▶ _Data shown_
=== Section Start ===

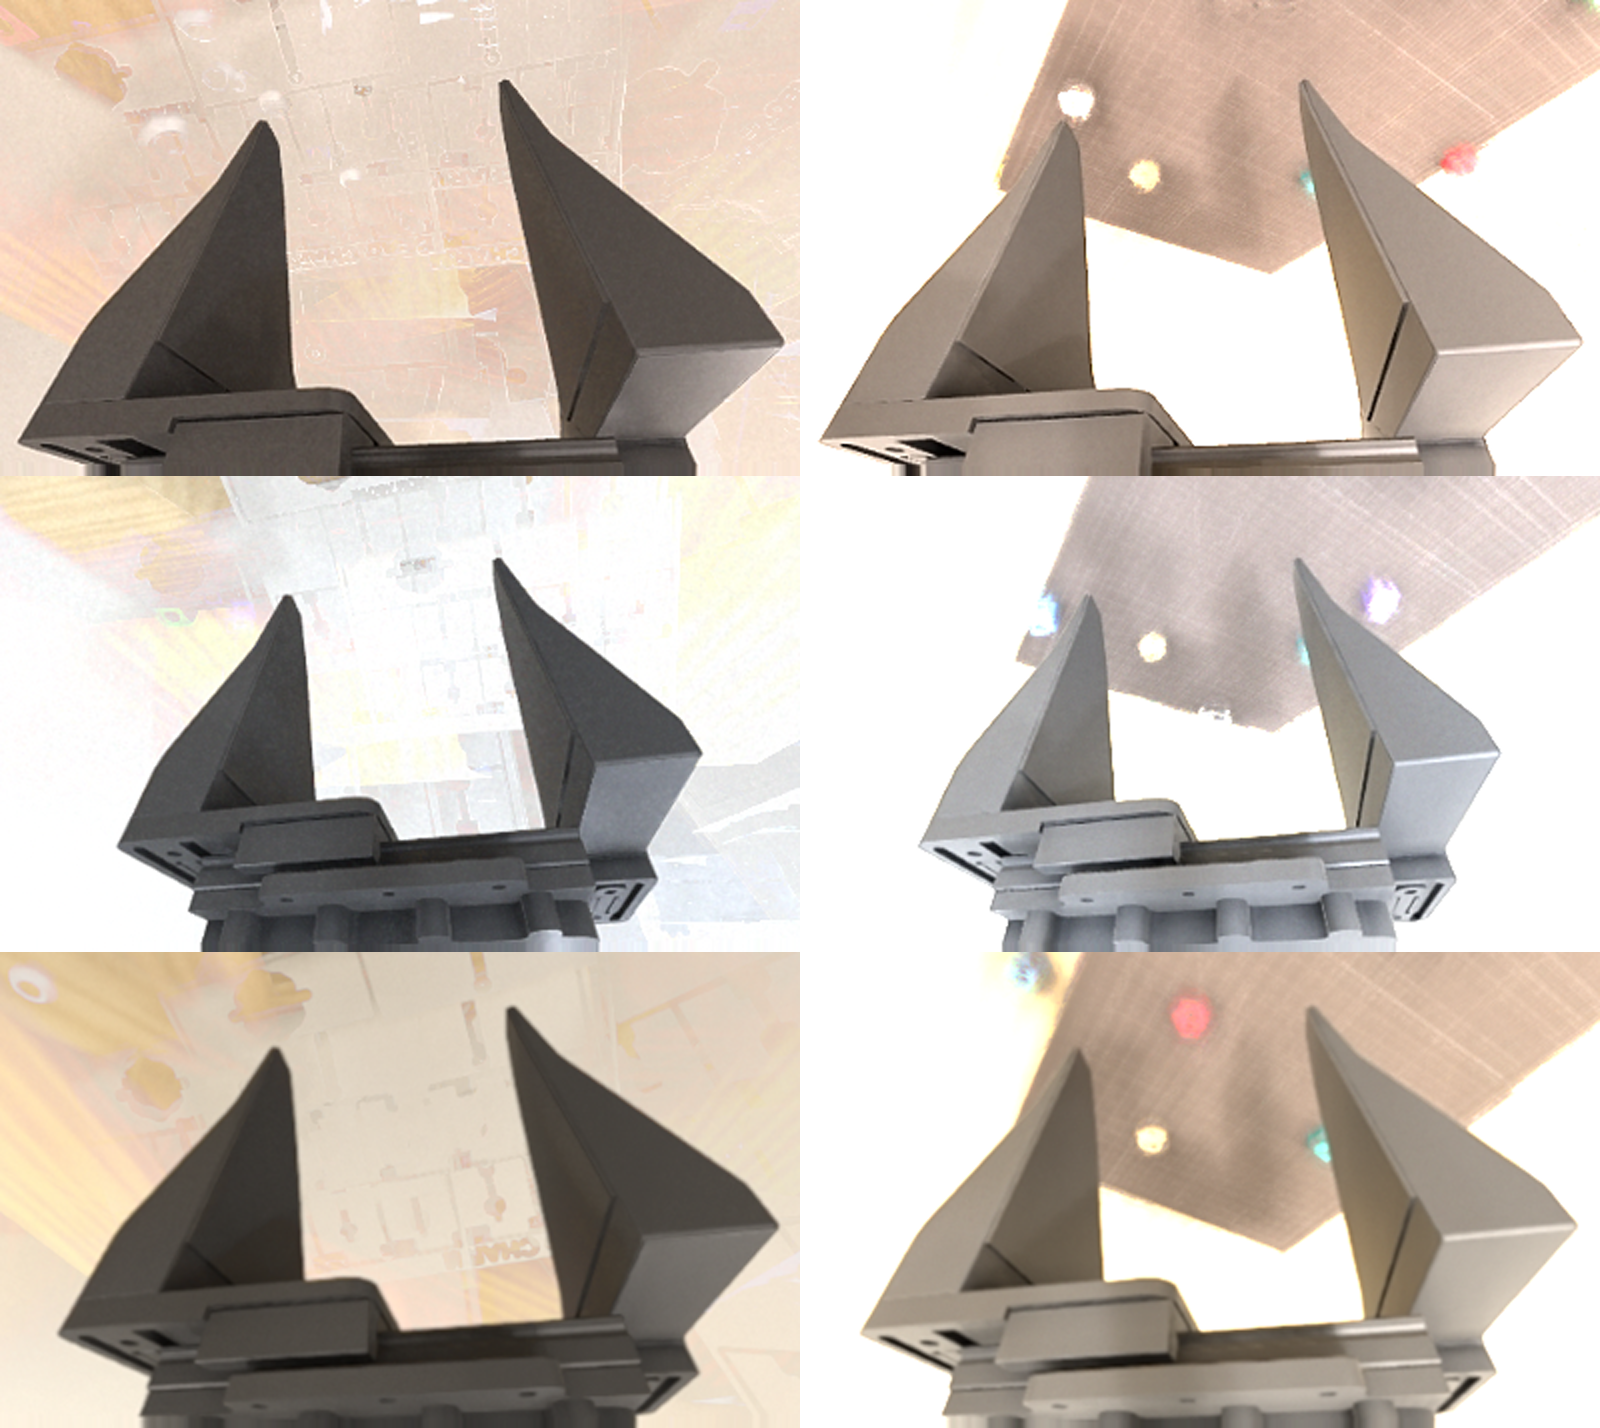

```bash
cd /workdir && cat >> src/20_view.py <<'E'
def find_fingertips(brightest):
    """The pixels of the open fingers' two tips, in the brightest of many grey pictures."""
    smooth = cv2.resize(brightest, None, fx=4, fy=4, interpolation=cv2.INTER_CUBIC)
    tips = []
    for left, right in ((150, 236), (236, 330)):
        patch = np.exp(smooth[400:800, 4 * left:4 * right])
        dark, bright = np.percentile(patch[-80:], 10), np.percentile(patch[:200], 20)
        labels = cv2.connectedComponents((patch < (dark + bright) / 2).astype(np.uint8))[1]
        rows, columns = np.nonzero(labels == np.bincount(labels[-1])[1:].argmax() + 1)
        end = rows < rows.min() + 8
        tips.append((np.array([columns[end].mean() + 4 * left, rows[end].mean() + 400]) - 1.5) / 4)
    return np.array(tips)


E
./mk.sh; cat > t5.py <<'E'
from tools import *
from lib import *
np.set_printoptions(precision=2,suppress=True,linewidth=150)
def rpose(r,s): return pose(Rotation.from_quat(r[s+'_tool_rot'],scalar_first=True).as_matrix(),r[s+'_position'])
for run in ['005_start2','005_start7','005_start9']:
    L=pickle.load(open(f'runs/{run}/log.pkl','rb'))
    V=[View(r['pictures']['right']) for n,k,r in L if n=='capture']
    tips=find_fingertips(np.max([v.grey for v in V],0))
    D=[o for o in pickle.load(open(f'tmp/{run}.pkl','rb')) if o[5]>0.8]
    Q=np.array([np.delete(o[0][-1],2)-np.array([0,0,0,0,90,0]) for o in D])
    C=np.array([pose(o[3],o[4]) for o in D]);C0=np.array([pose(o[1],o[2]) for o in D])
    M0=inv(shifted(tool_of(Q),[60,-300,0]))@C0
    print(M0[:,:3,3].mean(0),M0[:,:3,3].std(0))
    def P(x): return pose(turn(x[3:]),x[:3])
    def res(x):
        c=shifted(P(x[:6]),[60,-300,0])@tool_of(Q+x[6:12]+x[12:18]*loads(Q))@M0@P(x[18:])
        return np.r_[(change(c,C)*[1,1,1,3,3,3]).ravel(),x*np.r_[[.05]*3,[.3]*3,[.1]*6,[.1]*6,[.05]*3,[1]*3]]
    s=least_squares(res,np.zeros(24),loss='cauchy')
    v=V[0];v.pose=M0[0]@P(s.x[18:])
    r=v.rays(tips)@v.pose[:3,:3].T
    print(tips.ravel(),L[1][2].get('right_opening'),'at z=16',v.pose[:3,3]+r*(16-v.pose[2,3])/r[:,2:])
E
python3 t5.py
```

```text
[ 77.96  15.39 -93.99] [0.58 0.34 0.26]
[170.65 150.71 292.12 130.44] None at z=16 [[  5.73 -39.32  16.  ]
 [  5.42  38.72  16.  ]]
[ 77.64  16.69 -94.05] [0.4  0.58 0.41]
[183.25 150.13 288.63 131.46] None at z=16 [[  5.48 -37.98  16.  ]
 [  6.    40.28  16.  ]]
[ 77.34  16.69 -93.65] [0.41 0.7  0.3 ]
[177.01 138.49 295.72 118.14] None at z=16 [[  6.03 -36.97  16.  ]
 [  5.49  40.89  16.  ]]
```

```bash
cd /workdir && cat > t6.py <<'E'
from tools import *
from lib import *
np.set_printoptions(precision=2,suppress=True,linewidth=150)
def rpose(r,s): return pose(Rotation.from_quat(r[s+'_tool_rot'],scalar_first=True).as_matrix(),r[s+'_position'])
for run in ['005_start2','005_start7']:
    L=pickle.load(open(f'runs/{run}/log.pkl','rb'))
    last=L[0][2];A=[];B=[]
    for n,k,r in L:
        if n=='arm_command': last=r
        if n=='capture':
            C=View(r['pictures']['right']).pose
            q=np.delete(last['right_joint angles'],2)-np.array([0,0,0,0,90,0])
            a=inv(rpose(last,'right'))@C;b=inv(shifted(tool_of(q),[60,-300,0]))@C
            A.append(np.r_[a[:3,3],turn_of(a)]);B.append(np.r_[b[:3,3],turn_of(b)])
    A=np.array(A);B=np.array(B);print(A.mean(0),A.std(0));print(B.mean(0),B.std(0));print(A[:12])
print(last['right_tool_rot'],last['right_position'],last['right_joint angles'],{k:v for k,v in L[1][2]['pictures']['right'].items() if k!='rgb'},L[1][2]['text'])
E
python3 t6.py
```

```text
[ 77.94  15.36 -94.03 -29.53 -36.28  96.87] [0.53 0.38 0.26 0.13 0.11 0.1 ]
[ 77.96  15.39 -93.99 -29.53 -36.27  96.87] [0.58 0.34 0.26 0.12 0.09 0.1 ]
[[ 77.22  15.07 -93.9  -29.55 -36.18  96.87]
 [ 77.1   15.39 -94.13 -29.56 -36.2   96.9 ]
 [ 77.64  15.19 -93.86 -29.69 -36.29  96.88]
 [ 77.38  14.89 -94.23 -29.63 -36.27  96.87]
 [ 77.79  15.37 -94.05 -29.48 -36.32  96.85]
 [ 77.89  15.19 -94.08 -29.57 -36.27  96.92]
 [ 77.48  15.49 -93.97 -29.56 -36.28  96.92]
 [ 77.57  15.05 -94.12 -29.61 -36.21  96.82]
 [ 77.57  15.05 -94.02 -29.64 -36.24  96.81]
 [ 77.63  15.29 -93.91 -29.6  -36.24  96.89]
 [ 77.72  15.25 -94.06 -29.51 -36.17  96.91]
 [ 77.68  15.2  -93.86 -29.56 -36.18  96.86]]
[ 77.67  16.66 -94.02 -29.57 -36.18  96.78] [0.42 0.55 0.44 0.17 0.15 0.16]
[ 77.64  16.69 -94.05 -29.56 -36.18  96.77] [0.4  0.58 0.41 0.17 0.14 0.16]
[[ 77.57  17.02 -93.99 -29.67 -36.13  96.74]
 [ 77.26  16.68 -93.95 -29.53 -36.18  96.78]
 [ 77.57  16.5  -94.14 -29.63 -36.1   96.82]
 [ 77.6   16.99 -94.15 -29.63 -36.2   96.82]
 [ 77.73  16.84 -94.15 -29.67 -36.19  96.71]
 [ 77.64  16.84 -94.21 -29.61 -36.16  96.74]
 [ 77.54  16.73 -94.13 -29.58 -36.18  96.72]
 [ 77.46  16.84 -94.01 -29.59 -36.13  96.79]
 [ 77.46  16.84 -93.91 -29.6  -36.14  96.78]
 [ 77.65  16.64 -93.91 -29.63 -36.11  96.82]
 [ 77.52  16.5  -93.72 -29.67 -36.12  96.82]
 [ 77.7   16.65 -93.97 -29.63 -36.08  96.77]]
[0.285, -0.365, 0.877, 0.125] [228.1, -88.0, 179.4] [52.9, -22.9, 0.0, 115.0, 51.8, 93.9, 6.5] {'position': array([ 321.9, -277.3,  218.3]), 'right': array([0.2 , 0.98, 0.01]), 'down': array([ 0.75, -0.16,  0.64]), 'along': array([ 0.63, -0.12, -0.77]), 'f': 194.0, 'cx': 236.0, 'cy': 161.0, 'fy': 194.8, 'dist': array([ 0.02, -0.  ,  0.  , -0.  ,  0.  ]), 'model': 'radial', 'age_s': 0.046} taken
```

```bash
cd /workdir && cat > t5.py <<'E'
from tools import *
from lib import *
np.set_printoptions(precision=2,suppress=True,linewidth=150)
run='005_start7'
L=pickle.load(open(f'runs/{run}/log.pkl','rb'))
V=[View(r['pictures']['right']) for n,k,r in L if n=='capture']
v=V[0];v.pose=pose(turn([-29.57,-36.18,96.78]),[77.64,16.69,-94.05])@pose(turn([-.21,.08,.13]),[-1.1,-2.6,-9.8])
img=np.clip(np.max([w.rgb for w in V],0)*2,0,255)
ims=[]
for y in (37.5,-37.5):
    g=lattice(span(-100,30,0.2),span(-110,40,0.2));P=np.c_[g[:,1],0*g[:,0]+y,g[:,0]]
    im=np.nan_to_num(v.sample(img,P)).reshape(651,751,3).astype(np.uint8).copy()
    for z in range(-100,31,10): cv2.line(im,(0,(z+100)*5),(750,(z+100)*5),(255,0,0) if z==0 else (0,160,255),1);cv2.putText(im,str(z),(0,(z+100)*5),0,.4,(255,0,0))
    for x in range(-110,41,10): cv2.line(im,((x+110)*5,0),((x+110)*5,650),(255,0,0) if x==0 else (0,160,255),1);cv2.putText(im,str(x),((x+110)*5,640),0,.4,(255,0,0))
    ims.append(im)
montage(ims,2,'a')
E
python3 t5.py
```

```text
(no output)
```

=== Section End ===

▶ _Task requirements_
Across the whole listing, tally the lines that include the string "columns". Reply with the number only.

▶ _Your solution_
2